Research Paper Volume 14, Issue 1 pp 240—252

Kidney function, brain morphology and cognition in the elderly: sex differences in the Austrian Stroke Prevention Study

Michael Kolland1, , Edith Hofer2,3, , Lukas Pirpamer2, , Daniela Eibl2, , Christian Enzinger4,5, , Alexander R. Rosenkranz1, , Reinhold Schmidt2, ,

  • 1 Department of Internal Medicine, Division of Nephrology, Medical University of Graz, Graz 8036, Styria, Austria
  • 2 Department of Neurology, Division of Neurogeriatrics, Medical University of Graz, Graz 8036, Styria, Austria
  • 3 Institute for Medical Informatics, Statistics and Documentation, Medical University of Graz, Graz 8036, Styria, Austria
  • 4 Department of Neurology, Division of General Neurology, Medical University Graz, Graz 8036, Styria, Austria
  • 5 Division of Neuroradiology, Interventional and Vascular Radiology, Department of Radiology, Medical University of Graz, Graz 8036, Styria, Austria

Received: November 11, 2021       Accepted: December 29, 2021       Published: January 13, 2022
How to Cite

Copyright: © 2022 Kolland et al. This is an open access article distributed under the terms of the Creative Commons Attribution License (CC BY 3.0), which permits unrestricted use, distribution, and reproduction in any medium, provided the original author and source are credited.

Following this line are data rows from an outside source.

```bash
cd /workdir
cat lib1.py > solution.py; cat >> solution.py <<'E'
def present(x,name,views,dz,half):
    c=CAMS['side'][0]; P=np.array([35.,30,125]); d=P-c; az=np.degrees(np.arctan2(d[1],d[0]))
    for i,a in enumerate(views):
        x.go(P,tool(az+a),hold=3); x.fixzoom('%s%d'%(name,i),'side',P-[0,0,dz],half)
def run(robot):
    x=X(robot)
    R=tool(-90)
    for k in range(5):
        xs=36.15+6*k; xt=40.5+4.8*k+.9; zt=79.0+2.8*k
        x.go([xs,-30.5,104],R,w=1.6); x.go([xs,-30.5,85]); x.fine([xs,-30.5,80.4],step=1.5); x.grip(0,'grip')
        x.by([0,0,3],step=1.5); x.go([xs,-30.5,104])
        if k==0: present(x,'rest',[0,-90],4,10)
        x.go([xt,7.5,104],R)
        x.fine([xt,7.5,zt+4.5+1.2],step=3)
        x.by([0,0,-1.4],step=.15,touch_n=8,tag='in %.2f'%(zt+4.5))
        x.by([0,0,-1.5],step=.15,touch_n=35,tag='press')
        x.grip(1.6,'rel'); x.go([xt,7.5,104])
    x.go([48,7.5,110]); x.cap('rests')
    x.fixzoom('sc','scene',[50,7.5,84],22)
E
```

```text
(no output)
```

Impaired kidney function is associated with structural brain changes and cognitive dysfunction. In the aging kidney, hemodynamic and structural alterations reduce the glomerular filtration rate (eGFR). Little is known about differences between men and women regarding decline of kidney function and brain damage.

In this community-based study, we assessed associations between the eGFR, focal and diffuse brain abnormalities and cognitive functions. Sex-specific effects were analyzed by interaction terms eGFR x sex on brain structure and cognition. Interactive effects were assessed using mixed-models –stratified by sex.

Overall, 196 women and 129 men (median age 68 years and mean eGFR 73.8±14.9 ml/min/1.73m2) were included. Significant associations existed between eGFR and cortical volume (β: 1.53E-04; SE: 6.72E-05; p=0.023 for neocortex). Sex exerted a significant interactive effect. Only in men, eGFR related to cortical volumes of all lobes and of deep gray matter structures (p= 0.001 for total gray matter, p=0.0004 for neocortex). In the whole group eGFR was not associated with cognition, but men with lower eGFR performed worse on tests for executive function, which, after FDR correction, was not significant.

We conclude, that in community-dwelling middle-aged and elderly individuals, reduced eGFR relates to brain volume loss in men but not in women.


ASPS-Fam: Austrian Stroke Prevention Family Study; BMI: body mass index; CKD: chronic kidney disease; CKD EPI: Chronic Kidney Disease Epidemiology Cooperation; CRIC: Chronic Renal Insufficiency Cohort; DWI: diffusion weighted imaging; eGFR: estimated glomerular filtration rate; ESH/ESC: European society of hypertension, European society of cardiology; FDR: false discovery rate; FGF23: fibroblast growth factor 23; FLAIR: Fluid Attenuated Inversion Recovery; HDL: high density lipoprotein; IQR: interquartile range; LGT-3: Bäumler’s Lern- und Gedächtnistest; MPRAGE: magnetization-prepared rapid acquisition gradient-echo; MRI: magnetic resonance imaging; PSMD: peak width of skeletonized mean diffusivity; WHO: world health organisation; WMH: white matter hyperintensities.